Kayany Gomes, 9, quer ser cantora quando crescer e, agora, pode aprender mais sobre a profissão nas aulas de canto da ONG Instituto Baccarelli, localizada em Heliópolis, zona sul de São Paulo.

Heliópolis é formada por uma favela principal e por comunidades menores vizinhas. Juntas, as comunidades formam o segundo maior conjunto de favelas de São Paulo, com mais de 60 mil habitantes.

A menina não conseguia frequentar as aulas antes, que são gratuitas, por não ter como ir até o local. A distância de sua casa até a ONG é de 3,2 km, por isso ela precisaria usar o transporte público, o que a mãe, Maria Aparecida da Conceição, não tem condições de pagar.

“Devido à distância, se eu começasse a levar ela, eu teria que pagar a condução não só para mim, mas também para ela, né? Como ela já tem nove anos, seriam duas conduções a mais, e eu não teria condições”, conta a mãe.

Em 2013, o contrato com a Secretaria Municipal de Educação de São Paulo liberou para o Instituto Baccarelli 1.300 vagas para os programas de musicalização infantil e coral, com foco em crianças de 4 a 14 anos da rede municipal de ensino. Mas muitos desses alunos não tinham como ir à ONG.

  Até a chegada do “Buscarelli”, como foi apelidado o ônibus do instituto.

Em setembro, antes do lançamento do “Buscarelli”, apenas 870 das vagas estavam preenchidas (430 permaneciam em aberto). Em menos de dois meses após o lançamento do ônibus, os inscritos subiram para 1.009. Agora, restam apenas 291 vagas.

Há uma semana, o ônibus passou a atender crianças de todas as idades – no início, a idade limite era de 10 anos. A expectativa é que a procura aumente ainda mais e que as crianças e adolescentes acima de 10 anos que haviam preenchido as fichas, mas aguardavam a liberação do transporte, estejam matriculadas até o início do ano que vem.

Caminhada de 30 minutos

O filho mais velho de Conceição, Kelvin Gomes (14), utiliza o passe escolar para cursar o colegial na Escola Técnica Estadual de Heliópolis, que fica a 3,6 km de distância da casa da família.
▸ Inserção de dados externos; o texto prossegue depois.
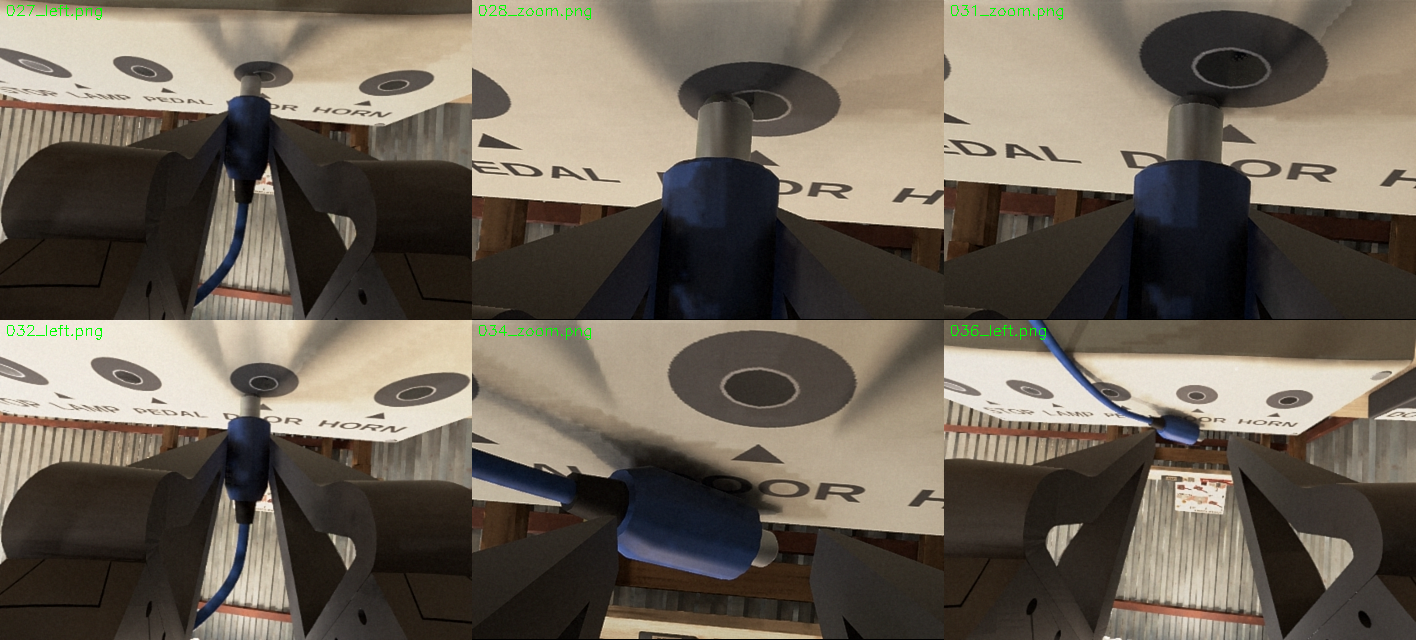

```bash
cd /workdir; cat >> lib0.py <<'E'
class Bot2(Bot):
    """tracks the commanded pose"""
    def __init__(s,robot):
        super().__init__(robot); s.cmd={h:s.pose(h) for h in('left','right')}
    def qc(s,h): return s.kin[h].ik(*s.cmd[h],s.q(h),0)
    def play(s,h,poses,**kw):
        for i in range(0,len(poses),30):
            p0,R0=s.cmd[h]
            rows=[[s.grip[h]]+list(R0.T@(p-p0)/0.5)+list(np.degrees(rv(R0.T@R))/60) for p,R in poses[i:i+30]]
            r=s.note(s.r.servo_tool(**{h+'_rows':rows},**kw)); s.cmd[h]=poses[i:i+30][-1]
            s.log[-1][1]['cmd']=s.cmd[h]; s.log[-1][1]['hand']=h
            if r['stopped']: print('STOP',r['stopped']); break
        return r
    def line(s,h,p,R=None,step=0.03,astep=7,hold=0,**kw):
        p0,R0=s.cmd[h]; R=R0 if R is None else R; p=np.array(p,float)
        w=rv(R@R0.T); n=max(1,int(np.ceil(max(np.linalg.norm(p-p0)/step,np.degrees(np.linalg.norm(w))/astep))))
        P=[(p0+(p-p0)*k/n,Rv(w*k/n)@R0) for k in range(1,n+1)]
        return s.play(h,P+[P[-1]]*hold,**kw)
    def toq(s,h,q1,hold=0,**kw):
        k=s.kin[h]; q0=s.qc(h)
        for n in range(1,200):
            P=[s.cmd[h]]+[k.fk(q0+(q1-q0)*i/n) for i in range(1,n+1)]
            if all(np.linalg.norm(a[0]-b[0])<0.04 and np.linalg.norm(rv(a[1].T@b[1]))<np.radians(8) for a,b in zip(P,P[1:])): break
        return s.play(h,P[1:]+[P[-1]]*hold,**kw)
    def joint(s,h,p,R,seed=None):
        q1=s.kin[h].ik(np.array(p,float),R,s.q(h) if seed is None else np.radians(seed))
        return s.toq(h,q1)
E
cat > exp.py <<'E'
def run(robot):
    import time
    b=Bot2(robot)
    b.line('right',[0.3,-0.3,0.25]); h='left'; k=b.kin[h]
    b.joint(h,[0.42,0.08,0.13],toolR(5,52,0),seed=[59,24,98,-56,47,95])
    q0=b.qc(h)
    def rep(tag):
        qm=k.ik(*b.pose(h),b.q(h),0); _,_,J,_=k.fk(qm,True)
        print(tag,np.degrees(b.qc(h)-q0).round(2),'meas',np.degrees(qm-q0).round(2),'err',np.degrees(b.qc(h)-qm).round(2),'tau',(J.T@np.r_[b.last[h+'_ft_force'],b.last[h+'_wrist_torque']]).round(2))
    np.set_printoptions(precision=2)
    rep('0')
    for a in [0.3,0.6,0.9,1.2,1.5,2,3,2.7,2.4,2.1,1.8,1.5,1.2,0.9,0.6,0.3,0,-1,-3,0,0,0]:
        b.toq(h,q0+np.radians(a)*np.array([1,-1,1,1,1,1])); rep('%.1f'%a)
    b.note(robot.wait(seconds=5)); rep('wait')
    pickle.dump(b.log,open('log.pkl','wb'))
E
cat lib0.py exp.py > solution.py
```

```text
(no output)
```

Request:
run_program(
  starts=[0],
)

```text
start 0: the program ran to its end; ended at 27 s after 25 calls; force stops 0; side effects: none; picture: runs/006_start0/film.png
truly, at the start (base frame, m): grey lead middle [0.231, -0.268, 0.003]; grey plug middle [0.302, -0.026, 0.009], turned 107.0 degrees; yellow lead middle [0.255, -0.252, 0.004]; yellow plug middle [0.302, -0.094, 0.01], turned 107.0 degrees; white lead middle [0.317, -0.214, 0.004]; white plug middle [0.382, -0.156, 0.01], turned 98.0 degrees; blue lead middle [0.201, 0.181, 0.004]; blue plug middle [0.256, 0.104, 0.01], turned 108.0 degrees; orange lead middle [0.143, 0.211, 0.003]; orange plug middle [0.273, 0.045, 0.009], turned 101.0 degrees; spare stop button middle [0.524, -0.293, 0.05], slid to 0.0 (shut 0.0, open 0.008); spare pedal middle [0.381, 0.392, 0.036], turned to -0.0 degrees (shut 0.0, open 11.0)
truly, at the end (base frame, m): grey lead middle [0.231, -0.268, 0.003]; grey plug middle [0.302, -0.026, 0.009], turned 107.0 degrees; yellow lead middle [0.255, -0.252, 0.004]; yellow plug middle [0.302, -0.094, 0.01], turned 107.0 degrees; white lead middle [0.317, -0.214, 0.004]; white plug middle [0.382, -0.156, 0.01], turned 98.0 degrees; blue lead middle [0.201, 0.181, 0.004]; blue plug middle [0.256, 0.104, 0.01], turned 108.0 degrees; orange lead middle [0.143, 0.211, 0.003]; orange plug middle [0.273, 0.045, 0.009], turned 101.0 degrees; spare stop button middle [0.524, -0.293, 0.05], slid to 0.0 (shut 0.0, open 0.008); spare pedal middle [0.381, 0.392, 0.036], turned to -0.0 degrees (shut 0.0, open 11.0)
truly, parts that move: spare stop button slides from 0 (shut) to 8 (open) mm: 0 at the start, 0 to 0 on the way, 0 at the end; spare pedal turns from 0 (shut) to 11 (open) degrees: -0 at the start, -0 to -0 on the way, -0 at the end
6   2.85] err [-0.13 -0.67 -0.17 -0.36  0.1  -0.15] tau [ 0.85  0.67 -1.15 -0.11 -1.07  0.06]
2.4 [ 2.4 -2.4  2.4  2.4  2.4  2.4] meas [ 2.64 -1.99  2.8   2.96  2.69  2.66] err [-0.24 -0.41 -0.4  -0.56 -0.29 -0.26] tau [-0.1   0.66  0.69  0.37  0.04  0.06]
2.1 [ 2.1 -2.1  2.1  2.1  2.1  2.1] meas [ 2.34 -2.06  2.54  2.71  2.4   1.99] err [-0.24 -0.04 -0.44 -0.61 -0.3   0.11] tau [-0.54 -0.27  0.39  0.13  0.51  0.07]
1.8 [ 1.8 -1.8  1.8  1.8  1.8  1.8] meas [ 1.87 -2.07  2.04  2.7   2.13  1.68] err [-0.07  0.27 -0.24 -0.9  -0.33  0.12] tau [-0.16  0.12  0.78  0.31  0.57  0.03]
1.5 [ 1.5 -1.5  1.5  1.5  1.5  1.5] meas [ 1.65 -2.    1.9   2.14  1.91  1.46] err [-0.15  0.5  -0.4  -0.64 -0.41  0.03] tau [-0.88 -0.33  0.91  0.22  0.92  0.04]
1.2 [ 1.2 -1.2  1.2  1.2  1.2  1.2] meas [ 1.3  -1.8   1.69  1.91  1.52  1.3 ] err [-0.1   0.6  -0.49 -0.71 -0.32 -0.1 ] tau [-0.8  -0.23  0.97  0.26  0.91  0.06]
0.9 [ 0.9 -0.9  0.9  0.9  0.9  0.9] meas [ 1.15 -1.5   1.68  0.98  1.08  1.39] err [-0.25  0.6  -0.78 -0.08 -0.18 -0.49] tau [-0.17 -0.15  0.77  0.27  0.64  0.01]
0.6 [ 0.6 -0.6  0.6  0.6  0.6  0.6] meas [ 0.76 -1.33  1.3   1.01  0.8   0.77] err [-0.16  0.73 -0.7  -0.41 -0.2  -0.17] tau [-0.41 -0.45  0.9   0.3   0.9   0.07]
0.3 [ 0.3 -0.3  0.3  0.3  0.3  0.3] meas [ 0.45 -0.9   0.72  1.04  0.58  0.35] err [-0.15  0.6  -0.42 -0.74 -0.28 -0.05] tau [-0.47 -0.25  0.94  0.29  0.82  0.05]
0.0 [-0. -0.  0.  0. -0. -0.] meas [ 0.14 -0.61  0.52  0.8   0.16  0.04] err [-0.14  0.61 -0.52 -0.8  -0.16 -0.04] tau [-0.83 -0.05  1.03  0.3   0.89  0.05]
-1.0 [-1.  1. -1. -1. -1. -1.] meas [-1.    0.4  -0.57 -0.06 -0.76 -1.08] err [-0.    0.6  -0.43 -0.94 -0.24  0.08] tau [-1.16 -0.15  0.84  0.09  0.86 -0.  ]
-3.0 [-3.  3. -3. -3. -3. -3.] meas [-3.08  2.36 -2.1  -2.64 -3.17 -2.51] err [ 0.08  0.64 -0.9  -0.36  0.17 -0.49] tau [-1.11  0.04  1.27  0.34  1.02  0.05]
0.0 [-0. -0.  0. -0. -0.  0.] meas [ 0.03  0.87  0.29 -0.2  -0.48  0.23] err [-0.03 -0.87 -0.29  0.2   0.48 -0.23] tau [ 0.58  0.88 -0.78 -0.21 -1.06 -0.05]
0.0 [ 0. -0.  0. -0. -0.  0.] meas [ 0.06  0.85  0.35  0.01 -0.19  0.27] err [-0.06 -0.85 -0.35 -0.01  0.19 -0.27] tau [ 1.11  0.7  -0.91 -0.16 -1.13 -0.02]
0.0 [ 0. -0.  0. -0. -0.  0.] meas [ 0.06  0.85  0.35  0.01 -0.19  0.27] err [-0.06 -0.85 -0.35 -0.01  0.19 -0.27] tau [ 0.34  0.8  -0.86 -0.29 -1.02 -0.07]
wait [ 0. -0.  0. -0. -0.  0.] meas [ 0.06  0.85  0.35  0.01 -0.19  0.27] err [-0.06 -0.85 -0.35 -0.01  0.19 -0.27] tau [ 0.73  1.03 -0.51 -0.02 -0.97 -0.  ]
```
Mesmo assim, às vezes, a renda da operadora de máquina não é suficiente para o mês inteiro e Kelvin tem de encarar cerca de 30 minutos de caminhada até a escola. “Força mais as minhas pernas, aí eu fico meio cansado. Às vezes eu fico com dor”, diz o menino.

Kelvin não se inscreveu para tentar uma vaga no curso técnico de informática, também oferecido pela sua atual escola, já que as aulas seriam em período integral, impossível para ele, já que leva Kayany à escola, ou no período noturno, o que significariam mais duas conduções.

“Acaba perdendo grandes oportunidades porque não tem como se locomover”, lamenta Conceição.

Transporte escolar

Segundo a Constituição, o Estado deve garantir o acesso ao transporte escolar em todas as etapas da educação básica.

A Prefeitura de São Paulo e a Secretaria de Educação do Estado de São Paulo informaram que a legislação estabelece que possam ser atendidos no Programa de Transporte Gratuito Escolar (TEG) alunos de até 12 anos de idade, que, na impossibilidade de atendimento próximo à residência, residam a mais de 2 km da unidade escolar de matrícula. O aluno com idade a partir de 12 anos será atendido por meio de passe escolar.

Também são atendidos os alunos com deficiência ou necessidades especiais e os que possuam problemas crônicos de saúde, independentemente da idade.

Já a assessoria do Centro Paula Souza informou que não há transporte para os alunos de suas Escolas Técnicas Estaduais (Etecs) e Faculdades de Tecnologia do Estado (Fatecs), apenas o direito ao passe escolar.